Substituting the given values in formula ${\varphi }_E=EA\cos \theta$ , we get

  $\begin{array}{c}{\varphi }_E=\left(5.8\times {10}^2\text{N/C}\right)\left(0.102{\text{m}}^{\text{2}}\right)\cos 0°\\ =59.16{\text{Nm}}^{\text{2}}\text{/C}\end{array}$

Conclusion:

Thus, the electric flux through the circle when its face is perpendicular to the filed lines is $59.16{\text{Nm}}^{\text{2}}\text{/C}$ .

(b)

To determine

The electric flux through the circle when its face is at $45°$ to the filed lines.

Answer to Problem 44P

The electric flux through the circle when its face is at $45°$ to the filed lines is $41.8{\text{Nm}}^{\text{2}}\text{/C}$ .

Explanation of Solution

Given info:

The radius of the circle is $r=18\text{cm}$ .

The magnitude of electric field is $E=5.8\times {10}^2\text{N/C}$ .

When the face is at $45°$ to the electric field $\theta =45°$ .

Formula used:

The electric flux through the circle is,

  ${\varphi }_E=EA\cos \theta$

Calculation:

Substituting the given values, we get

  $\begin{array}{c}{\varphi }_E=\left(5.8\times {10}^2\text{N/C}\right)\left(0.102{\text{m}}^{\text{2}}\right)\cos 45°\\ =41.8{\text{Nm}}^{\text{2}}\text{/C}\end{array}$

Conclusion:

Thus, the electric flux through the circle when its face is at $45°$ to the filed lines is $41.8{\text{Nm}}^{\text{2}}\text{/C}$ .

(c)

To determine

The electric flux through the circle when its face is parallel to the filed lines.

Answer to Problem 44P

The electric flux through the circle when its face is parallel to the filed lines is $0{\text{Nm}}^{\text{2}}\text{/C}$ .

Explanation of Solution

Given info:

The radius of the circle is $r=18\text{cm}$ .

The magnitude of electric field is $E=5.8\times {10}^2\text{N/C}$ .

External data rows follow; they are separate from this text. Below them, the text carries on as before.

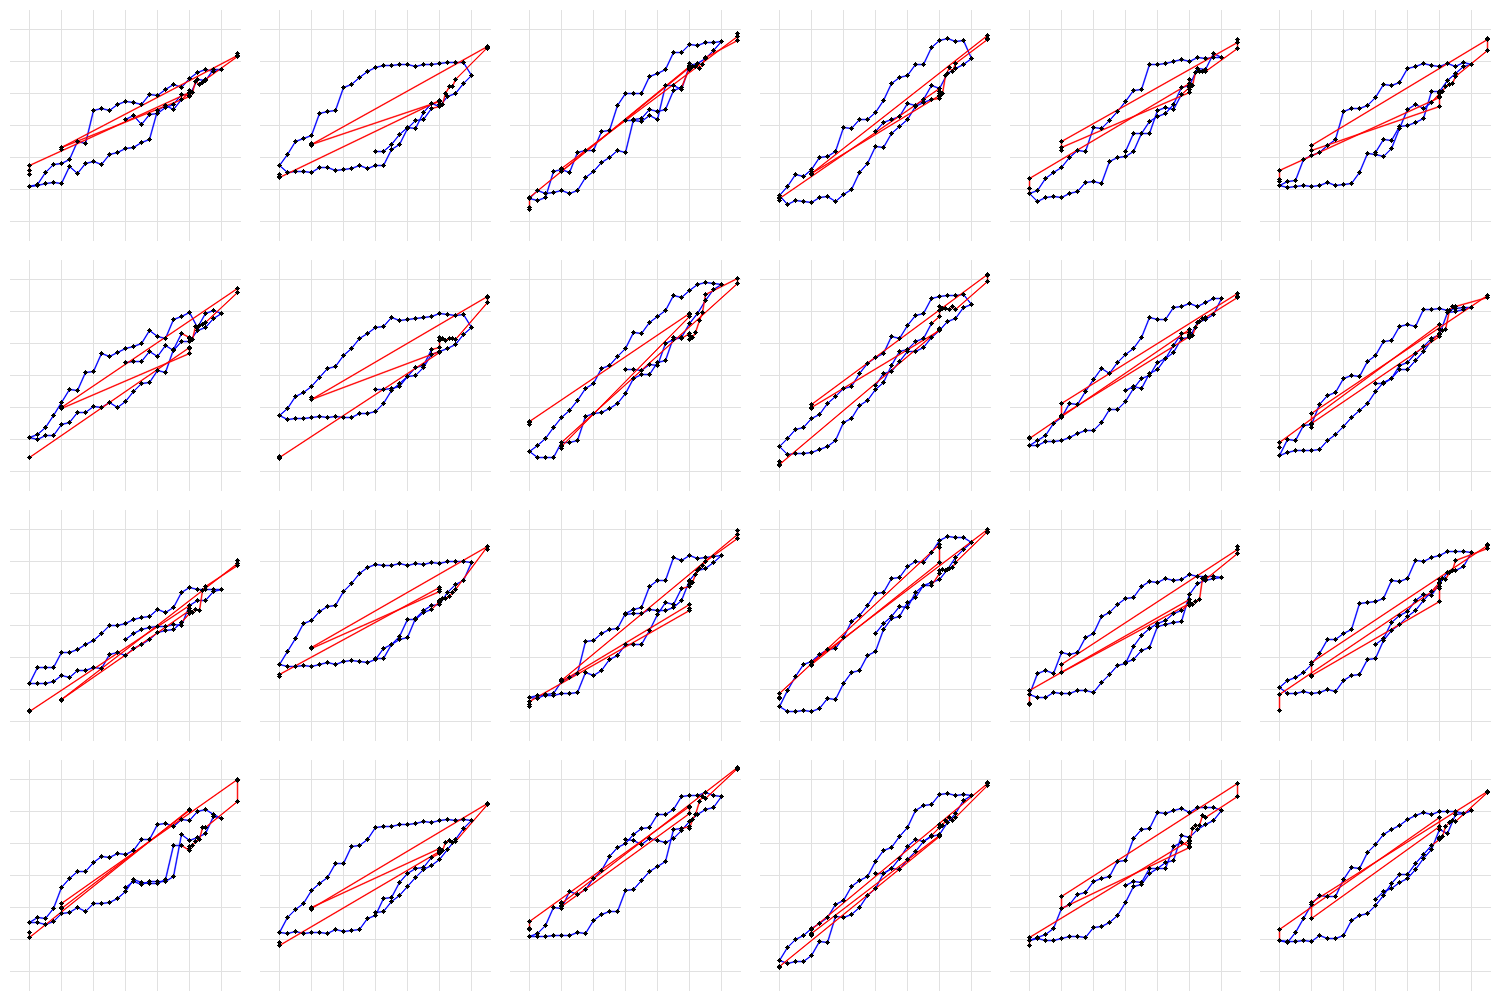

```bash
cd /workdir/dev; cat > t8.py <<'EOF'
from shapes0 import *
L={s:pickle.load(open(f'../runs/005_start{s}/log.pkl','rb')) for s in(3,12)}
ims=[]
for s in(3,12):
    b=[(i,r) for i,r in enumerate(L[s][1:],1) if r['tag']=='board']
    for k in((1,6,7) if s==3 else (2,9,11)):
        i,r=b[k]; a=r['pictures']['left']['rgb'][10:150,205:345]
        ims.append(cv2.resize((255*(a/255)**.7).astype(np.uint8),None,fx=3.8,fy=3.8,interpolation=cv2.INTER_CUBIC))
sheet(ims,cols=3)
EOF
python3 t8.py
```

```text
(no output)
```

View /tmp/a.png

When the face is parallel to the electric field $\theta =90°$ .

Formula used:

The electric flux through the circle is,

  ${\varphi }_E=EA\cos \theta$

Calculation:

Substituting the given values, we get

  $\begin{array}{c}{\varphi }_E=\left(5.8\times {10}^2\text{N/C}\right)\left(0.102{\text{m}}^{\text{2}}\right)\cos 90°\\ =0{\text{Nm}}^{\text{2}}\text{/C}\end{array}$

Conclusion:

Thus, the electric flux through the circle when its face is parallel to the filed lines is $0{\text{Nm}}^{\text{2}}\text{/C}$ .